Stuart Briscoe says, When I talk to sick people, I see how much hope means to them.  At first they hope nothing is wrong.  When they discover that all is not well, they hope it is not serious.  When that hope perishes, they hope something can be done, but if they are told eventually there is ‘no hope,’ I, as a Christian, can remind them that there is hope even if death cannot be avoided.”  (from Communicators commentary on Romans)

Before the crucifixion, the disciples thought that their hope was in God.  But when Jesus died, they discovered that they had been hoping in their own agenda.  They had not  been believing in Jesus, but in a messiah of their own making.  They needed to open their hearts to the real Jesus and to his agenda.  Jesus would indeed redeem Israel, as they had hoped, but not in the way that they hoped.   He would redeem Israel, and the whole world, by going to the cross and taking the world's sin with him.  He would set Israel free, not from Rome, but from bondage to sin and to death.   He is the Messiah, the Son of God, but on his own terms, not theirs.

With the false hopes exposed, they are open to understanding what's really going on.  They are able to trade their fantasy for reality.  In fact, while these two are so glum and hopeless, Jesus is standing with them.  The real live Jesus who had been raised from the dead.    But it is not until they have exposed these false hopes, that they are able to see him.  Because the false hopes are in the way.  But once the false hopes have been cleared away, they are able to recognize Jesus when he breaks the bread and blesses it.   And, finally, they are able to begin to get to know him as he really is; finally they are able to have genuine hope that will change their lives.

And that's what is so great about hope.  Just when you think things are at their worst, when your world is drowning in trouble, like Noah's ark, hope bobs up above all that floodwater.   And it makes all the difference.

Some years ago, a teacher was assigned to visit kids in a large city hospital.  One day she got the assignment to visit a boy in the burn unit and to bring him a lesson on nouns and adverbs so that he could keep up with his class.  But no one had prepared this teacher for what she would find:  a young boy so horribly burned and in great pain.  Though she felt like leaving, she just couldn't, so she stammered through her lesson on nouns and adverbs.  The next morning a nurse on the burn unit said, “What did you do to that boy?”  Before she could finish her apology, the nurse interrupted her:  “You don't understand.
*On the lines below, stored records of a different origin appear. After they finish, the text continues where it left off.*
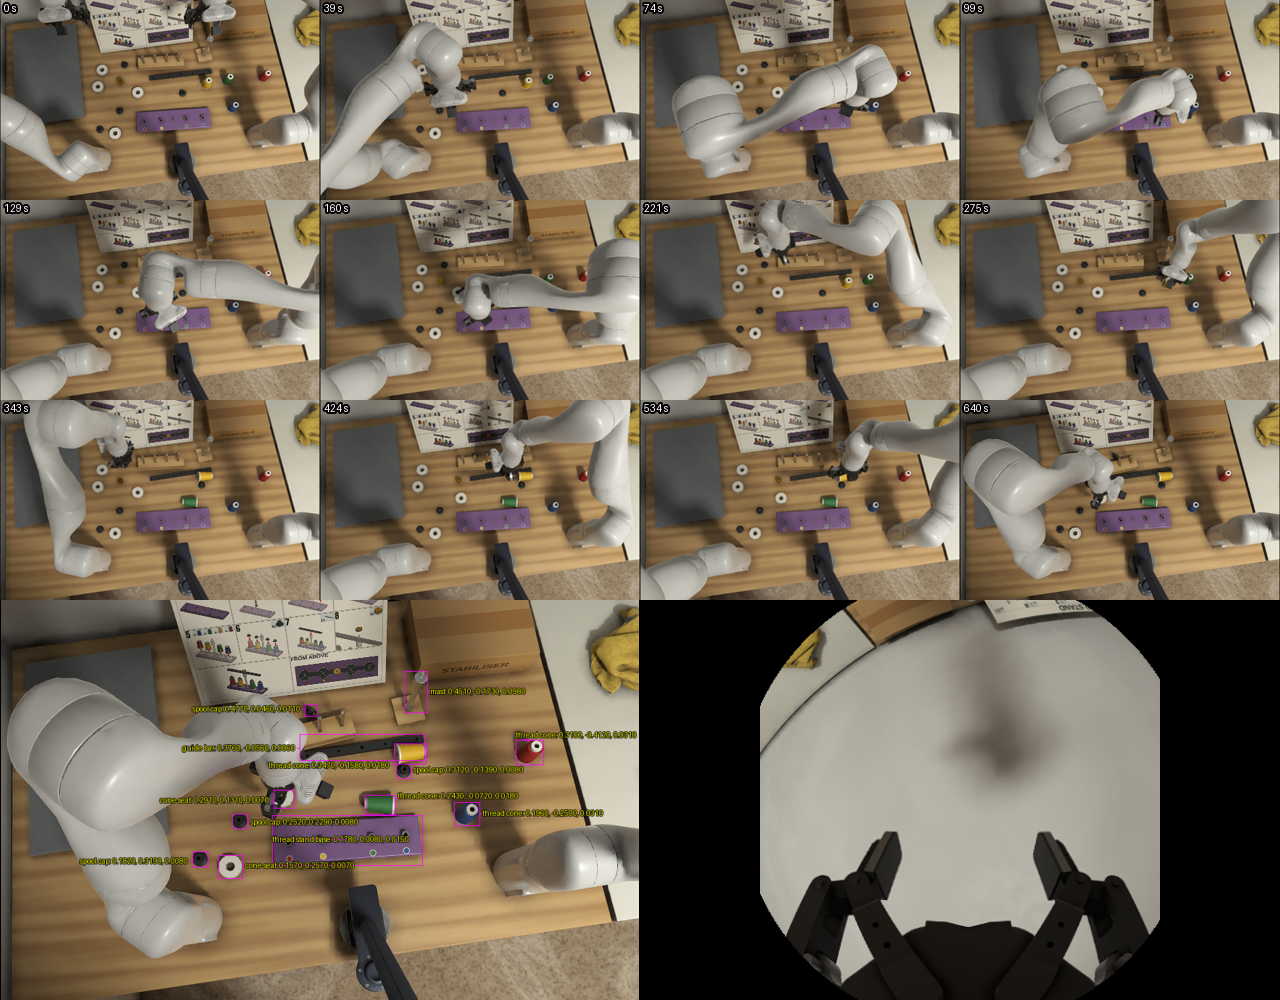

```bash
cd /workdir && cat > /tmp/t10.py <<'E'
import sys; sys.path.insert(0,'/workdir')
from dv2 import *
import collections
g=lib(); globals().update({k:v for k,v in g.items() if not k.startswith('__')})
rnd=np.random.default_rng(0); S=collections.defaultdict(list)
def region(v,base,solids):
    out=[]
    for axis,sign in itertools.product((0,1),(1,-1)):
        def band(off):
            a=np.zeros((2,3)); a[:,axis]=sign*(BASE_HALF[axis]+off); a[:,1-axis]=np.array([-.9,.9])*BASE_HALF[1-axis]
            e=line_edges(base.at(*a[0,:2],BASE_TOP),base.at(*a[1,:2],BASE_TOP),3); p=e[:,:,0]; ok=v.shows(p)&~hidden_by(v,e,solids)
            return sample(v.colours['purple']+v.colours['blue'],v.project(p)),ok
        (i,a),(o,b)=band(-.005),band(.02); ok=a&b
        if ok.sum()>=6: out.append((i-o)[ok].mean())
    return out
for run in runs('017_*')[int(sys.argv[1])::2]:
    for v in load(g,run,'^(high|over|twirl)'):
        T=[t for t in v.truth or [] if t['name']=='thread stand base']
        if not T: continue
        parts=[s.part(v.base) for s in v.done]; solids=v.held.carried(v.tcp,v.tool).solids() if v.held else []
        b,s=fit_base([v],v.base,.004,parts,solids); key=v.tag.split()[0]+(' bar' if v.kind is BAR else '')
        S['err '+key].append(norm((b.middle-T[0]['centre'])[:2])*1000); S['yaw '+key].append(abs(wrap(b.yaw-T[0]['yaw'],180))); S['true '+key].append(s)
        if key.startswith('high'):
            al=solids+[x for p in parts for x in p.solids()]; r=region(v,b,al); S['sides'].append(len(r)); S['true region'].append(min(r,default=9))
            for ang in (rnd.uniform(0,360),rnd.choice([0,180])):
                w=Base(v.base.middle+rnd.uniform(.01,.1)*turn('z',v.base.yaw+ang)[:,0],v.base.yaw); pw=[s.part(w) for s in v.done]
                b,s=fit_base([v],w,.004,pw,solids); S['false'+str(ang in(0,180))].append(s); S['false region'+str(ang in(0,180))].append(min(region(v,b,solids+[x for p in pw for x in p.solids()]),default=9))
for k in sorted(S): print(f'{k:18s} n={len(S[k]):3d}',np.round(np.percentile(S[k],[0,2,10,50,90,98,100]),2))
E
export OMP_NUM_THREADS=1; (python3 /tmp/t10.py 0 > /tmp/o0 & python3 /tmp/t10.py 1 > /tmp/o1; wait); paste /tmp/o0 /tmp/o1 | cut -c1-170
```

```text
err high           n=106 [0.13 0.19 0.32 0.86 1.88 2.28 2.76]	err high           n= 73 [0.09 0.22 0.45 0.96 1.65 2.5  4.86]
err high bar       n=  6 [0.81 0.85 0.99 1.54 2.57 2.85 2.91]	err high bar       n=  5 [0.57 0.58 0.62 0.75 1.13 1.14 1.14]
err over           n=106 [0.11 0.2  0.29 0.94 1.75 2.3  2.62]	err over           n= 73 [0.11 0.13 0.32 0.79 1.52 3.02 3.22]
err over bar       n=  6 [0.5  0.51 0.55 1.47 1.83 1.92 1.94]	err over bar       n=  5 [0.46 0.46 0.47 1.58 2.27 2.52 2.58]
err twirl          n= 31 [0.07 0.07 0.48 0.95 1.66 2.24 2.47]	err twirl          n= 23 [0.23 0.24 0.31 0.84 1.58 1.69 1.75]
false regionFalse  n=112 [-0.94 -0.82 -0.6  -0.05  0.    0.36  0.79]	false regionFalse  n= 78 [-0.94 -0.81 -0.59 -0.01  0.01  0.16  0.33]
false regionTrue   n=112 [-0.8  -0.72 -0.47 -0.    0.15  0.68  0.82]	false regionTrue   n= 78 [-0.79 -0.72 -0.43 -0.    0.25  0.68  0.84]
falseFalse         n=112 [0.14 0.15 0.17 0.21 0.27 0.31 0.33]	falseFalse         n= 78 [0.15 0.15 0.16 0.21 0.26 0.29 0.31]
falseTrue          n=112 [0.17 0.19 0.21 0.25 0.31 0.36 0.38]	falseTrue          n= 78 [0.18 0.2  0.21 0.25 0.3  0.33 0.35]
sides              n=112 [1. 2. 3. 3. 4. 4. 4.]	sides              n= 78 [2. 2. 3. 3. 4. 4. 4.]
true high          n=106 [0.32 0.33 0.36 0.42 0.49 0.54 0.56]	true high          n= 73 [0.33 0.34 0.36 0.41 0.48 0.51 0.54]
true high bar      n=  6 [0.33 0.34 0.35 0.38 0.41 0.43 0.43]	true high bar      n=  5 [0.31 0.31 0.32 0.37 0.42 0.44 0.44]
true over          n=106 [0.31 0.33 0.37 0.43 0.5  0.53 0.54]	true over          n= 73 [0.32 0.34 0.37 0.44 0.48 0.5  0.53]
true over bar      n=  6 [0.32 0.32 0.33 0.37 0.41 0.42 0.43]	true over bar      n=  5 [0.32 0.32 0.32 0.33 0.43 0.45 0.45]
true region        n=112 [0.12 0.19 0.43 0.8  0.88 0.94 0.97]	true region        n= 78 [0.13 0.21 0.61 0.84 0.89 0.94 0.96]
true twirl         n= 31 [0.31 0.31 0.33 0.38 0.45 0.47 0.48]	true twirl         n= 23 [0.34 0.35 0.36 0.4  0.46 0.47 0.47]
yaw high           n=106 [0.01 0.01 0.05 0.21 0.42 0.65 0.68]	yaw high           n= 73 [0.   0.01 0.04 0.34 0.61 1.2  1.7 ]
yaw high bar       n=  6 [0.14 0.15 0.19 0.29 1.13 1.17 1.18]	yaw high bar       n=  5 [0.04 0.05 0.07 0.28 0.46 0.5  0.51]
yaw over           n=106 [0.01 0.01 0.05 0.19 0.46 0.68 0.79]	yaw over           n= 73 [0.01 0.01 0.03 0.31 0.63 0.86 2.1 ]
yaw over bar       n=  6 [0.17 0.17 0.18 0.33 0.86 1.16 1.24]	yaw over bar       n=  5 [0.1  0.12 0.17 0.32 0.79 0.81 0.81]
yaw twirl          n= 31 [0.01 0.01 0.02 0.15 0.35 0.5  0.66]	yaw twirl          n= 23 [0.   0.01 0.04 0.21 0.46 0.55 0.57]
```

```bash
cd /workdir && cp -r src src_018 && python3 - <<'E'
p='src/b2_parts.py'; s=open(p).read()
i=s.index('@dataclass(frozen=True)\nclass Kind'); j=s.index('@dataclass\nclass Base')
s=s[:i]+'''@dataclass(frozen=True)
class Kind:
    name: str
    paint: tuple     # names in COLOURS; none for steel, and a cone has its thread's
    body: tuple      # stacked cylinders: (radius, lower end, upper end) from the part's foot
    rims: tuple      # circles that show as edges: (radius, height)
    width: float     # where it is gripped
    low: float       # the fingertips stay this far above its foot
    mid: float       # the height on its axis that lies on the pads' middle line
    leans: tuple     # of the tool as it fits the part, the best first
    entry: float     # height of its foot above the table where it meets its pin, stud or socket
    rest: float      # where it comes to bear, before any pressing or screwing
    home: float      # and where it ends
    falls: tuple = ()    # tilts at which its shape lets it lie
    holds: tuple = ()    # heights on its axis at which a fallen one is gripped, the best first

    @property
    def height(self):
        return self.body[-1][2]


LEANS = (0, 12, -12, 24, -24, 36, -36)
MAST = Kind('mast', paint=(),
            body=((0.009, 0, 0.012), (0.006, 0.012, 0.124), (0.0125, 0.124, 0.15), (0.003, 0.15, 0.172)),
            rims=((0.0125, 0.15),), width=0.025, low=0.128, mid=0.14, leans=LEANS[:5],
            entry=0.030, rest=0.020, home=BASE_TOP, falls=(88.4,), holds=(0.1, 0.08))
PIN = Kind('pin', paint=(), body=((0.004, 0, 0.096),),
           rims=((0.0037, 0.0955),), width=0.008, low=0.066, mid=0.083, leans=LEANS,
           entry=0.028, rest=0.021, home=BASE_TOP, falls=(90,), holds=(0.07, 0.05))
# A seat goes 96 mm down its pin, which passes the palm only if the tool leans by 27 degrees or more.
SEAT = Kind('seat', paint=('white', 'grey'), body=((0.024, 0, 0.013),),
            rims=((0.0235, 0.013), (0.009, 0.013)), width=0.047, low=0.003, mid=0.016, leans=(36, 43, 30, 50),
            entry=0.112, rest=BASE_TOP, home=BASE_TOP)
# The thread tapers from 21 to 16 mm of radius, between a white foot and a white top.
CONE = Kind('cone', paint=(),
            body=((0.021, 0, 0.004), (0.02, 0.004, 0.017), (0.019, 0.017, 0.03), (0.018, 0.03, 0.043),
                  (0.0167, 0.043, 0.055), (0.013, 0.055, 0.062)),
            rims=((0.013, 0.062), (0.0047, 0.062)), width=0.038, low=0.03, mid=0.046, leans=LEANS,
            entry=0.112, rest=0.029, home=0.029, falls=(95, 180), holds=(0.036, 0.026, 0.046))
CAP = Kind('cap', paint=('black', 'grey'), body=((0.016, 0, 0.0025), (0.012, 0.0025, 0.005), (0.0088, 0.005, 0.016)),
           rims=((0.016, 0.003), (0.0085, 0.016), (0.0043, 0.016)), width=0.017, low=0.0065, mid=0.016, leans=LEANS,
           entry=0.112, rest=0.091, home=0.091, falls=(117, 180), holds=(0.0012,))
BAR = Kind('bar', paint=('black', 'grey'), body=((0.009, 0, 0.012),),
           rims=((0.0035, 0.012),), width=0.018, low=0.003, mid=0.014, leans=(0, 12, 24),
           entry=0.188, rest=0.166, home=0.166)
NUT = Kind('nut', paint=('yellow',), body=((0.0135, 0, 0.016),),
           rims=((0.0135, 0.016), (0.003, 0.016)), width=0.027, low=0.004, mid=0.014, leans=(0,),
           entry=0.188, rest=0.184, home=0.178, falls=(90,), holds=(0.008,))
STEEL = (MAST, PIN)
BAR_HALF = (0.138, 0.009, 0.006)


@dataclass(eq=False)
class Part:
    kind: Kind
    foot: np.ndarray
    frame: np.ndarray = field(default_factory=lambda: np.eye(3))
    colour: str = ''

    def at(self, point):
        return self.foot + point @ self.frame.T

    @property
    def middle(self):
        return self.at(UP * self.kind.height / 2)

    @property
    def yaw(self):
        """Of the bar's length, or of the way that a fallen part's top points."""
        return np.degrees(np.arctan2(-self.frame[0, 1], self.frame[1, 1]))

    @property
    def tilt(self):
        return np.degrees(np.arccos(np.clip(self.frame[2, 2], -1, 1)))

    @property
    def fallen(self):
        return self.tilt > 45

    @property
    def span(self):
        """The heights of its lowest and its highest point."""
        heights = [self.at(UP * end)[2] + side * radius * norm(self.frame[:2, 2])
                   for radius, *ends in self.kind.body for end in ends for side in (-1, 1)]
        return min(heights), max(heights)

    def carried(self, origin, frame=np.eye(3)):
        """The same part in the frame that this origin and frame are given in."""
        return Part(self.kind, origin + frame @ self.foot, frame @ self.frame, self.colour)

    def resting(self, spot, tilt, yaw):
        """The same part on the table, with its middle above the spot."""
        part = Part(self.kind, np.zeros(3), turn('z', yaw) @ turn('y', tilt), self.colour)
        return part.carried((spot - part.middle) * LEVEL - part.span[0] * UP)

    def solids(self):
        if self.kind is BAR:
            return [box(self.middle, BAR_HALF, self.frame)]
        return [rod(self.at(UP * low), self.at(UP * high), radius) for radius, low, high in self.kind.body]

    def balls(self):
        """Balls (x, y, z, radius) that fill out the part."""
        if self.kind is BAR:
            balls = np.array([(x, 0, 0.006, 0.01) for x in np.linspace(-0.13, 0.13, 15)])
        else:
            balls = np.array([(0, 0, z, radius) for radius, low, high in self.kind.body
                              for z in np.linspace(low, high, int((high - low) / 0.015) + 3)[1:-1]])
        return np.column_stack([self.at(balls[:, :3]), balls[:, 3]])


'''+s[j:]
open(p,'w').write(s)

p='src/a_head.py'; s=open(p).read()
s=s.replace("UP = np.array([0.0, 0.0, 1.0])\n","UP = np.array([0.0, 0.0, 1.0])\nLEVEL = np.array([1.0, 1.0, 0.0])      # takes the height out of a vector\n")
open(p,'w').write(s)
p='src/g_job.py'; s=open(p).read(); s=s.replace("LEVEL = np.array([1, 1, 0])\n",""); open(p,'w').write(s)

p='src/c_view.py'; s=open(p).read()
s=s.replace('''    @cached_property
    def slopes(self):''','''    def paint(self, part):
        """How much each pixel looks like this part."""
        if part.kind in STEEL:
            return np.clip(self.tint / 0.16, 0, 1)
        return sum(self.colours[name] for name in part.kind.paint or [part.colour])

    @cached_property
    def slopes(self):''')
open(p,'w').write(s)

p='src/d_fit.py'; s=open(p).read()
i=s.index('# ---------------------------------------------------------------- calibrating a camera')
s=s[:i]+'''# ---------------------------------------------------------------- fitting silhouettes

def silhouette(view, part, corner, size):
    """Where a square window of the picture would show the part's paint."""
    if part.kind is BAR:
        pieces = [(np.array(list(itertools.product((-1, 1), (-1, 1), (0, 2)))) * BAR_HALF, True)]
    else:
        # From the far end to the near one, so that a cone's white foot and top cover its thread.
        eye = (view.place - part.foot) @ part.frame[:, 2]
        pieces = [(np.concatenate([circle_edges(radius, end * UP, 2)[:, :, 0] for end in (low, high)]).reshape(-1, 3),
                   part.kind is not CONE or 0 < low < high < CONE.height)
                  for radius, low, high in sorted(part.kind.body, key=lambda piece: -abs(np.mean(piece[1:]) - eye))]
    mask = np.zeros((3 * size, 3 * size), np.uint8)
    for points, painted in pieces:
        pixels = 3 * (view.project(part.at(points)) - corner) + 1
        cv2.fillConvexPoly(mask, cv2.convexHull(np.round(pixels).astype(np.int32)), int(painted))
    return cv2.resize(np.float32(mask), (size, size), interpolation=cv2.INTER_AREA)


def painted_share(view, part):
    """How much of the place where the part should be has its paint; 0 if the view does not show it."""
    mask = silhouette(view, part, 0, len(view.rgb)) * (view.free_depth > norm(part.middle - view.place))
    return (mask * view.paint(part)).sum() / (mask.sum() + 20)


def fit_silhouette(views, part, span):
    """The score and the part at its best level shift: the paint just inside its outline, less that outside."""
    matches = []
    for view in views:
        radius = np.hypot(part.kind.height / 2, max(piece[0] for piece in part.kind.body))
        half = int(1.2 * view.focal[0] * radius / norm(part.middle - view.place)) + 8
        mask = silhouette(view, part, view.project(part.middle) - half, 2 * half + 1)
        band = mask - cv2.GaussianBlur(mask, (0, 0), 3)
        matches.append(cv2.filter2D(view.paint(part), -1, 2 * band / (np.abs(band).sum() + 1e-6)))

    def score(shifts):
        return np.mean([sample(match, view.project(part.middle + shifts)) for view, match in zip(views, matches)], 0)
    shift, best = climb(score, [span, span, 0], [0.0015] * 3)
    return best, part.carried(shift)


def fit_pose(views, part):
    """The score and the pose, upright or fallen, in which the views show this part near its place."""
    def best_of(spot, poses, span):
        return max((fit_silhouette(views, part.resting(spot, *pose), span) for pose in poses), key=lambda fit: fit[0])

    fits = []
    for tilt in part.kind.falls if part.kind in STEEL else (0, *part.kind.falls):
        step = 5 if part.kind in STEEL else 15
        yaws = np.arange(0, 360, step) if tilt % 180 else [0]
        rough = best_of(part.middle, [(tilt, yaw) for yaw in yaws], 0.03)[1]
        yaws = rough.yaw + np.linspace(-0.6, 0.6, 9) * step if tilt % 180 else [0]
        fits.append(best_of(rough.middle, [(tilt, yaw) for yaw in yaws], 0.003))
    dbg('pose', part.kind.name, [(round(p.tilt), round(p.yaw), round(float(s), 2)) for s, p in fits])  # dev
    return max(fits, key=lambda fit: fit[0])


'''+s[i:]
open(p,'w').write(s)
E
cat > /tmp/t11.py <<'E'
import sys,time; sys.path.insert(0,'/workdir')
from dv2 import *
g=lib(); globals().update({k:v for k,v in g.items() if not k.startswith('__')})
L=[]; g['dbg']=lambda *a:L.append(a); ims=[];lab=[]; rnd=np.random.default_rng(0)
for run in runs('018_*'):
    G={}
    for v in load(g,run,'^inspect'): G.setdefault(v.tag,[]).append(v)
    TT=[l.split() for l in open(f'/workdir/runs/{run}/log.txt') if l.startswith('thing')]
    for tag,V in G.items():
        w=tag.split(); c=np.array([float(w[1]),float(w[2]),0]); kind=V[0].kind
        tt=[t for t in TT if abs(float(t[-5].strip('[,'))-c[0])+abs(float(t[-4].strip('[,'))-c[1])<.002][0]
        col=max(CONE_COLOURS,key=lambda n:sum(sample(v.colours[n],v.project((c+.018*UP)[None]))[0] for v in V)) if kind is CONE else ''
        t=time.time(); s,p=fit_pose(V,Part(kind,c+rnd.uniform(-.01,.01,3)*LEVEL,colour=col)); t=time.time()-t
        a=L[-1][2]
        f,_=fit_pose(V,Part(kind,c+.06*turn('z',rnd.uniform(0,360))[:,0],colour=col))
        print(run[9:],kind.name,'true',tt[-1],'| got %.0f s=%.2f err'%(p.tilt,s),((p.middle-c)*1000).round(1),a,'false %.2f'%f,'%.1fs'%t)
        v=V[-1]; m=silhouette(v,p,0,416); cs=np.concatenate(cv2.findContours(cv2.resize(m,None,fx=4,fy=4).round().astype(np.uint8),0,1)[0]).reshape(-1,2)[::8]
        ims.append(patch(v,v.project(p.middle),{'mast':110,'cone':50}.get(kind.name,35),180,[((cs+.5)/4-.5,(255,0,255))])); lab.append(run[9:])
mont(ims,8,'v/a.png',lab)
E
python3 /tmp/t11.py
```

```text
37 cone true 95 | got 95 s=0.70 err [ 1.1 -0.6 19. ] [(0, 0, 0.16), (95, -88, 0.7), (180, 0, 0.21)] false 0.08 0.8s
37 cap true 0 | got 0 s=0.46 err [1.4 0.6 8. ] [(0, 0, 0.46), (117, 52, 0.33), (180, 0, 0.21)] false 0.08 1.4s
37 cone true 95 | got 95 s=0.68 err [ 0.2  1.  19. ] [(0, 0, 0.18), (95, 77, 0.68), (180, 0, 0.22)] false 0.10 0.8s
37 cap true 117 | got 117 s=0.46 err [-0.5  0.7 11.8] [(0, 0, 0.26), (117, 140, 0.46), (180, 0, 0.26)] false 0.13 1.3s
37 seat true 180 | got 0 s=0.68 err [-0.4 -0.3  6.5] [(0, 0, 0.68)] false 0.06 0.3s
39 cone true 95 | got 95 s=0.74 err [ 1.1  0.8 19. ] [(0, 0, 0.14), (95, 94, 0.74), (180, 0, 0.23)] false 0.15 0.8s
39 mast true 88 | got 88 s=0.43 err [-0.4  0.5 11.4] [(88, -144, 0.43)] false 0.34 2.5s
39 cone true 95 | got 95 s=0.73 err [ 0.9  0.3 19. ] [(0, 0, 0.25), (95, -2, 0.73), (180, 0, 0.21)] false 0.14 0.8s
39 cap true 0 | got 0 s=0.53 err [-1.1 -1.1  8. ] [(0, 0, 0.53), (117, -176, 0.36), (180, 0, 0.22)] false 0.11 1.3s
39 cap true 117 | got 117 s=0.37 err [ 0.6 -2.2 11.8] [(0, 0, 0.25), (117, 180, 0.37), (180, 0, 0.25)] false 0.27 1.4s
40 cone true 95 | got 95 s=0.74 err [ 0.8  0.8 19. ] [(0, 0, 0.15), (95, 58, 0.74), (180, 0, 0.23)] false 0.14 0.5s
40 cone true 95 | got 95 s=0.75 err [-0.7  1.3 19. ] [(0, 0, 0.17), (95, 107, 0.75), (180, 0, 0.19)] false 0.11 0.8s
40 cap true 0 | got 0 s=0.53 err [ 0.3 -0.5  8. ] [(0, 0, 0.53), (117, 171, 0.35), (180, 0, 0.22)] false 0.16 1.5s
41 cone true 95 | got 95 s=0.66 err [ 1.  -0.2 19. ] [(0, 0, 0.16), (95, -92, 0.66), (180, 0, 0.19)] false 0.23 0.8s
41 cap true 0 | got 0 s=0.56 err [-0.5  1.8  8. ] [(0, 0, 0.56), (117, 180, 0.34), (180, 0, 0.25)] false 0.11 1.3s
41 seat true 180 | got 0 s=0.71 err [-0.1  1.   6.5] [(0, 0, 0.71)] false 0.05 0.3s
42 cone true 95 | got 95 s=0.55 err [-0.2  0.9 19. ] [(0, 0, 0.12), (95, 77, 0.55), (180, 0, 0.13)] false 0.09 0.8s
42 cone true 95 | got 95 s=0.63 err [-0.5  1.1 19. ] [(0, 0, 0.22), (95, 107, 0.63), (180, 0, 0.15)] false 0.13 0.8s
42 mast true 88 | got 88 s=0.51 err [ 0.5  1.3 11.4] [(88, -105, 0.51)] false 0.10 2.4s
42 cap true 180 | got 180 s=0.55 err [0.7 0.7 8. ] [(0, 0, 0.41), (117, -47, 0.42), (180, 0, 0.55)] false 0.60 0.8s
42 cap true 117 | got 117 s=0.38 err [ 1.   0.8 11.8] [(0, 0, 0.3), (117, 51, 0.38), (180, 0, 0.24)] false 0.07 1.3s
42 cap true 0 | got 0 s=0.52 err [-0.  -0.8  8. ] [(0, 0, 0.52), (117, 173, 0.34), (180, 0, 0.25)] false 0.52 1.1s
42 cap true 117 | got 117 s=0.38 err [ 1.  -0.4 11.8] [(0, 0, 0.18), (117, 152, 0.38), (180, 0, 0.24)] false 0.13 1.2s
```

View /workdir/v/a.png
We've been very worried about him, but ever since you were here yesterday, his whole attitude has changed.  He's fighting back, responding to treatment. . .It's as though he's decided to live.”  The boy later explained that he had completely given up hope until he saw that teacher.  It all changed when he came to a simple realization.  With joyful tears he expressed it this way:  “They wouldn't send a teacher to work on nouns and adverbs with a dying boy, would they?”   (Illustrations Unlimited, 292-293)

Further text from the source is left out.